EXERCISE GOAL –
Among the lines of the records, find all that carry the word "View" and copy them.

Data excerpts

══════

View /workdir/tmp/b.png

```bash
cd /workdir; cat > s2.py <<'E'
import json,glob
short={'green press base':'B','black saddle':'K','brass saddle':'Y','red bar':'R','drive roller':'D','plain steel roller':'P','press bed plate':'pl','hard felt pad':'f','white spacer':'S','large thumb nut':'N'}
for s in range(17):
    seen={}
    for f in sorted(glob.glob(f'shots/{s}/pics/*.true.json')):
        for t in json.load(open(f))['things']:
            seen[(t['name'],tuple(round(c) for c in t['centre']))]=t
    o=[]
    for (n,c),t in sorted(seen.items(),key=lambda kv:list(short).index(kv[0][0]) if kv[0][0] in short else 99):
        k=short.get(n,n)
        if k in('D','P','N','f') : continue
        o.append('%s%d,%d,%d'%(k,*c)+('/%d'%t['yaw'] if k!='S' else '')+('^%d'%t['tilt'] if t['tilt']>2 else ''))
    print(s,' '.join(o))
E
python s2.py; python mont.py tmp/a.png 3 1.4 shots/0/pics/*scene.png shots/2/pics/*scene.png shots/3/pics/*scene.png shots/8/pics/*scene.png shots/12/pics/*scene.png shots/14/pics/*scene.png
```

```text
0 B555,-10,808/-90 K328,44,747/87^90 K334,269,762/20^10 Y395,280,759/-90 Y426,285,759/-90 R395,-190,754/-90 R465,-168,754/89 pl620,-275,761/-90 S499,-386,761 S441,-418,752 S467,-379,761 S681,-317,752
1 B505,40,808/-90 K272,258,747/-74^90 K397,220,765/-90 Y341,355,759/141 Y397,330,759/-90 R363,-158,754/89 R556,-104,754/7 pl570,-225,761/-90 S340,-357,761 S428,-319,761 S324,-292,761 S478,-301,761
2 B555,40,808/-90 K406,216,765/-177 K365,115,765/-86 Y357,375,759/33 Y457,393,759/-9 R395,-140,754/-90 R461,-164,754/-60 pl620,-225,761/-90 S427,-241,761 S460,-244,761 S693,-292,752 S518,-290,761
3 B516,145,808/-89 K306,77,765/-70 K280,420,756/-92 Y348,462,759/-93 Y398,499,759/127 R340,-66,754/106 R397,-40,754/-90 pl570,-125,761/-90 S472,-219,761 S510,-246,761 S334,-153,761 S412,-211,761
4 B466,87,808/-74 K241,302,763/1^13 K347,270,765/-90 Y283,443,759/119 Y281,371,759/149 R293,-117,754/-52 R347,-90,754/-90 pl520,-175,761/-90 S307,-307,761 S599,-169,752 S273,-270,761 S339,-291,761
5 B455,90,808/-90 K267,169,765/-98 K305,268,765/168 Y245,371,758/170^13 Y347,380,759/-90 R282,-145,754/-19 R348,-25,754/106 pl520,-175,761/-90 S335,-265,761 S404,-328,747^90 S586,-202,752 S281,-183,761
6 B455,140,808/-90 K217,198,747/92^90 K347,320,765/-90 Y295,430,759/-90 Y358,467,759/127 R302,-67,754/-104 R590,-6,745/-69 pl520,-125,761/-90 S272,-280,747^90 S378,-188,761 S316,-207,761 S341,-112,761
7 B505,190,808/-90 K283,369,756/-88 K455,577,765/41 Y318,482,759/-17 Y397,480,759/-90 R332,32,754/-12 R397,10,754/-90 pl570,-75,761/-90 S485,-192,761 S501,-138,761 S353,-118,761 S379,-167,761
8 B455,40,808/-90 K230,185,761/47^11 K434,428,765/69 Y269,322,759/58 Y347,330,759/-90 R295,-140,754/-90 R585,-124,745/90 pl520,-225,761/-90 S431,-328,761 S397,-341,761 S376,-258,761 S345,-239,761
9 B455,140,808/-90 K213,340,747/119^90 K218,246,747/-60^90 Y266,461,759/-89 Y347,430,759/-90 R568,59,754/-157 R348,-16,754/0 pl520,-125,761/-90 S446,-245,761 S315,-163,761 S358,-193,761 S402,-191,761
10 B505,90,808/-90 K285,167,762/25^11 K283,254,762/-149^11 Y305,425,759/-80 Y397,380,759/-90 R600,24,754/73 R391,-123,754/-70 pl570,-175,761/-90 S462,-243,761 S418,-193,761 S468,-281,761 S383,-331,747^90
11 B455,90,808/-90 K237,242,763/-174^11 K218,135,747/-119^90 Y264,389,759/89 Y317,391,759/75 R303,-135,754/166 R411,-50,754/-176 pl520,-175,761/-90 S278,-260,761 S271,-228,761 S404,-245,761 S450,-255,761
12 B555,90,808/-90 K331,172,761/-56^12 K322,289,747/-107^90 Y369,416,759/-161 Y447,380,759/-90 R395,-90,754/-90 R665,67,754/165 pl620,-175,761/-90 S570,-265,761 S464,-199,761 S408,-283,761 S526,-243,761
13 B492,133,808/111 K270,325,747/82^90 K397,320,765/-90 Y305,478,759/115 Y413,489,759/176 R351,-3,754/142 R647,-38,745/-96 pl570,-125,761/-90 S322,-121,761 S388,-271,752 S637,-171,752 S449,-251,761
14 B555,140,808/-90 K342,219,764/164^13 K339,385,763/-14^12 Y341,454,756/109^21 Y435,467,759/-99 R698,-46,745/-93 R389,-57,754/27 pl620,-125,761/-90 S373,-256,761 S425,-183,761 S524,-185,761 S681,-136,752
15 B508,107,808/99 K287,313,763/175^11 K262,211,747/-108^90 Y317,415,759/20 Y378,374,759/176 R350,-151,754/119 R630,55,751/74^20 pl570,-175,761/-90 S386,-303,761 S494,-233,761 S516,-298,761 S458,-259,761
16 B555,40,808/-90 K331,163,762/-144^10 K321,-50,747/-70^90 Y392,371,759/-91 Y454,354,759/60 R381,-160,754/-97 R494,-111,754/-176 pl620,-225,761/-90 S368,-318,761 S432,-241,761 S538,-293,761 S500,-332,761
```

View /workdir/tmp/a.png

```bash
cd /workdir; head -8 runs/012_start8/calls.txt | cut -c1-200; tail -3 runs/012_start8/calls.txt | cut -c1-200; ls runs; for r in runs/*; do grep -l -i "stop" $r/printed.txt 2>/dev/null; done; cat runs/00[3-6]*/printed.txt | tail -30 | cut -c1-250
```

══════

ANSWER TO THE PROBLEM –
View /workdir/tmp/b.png
View /workdir/tmp/a.png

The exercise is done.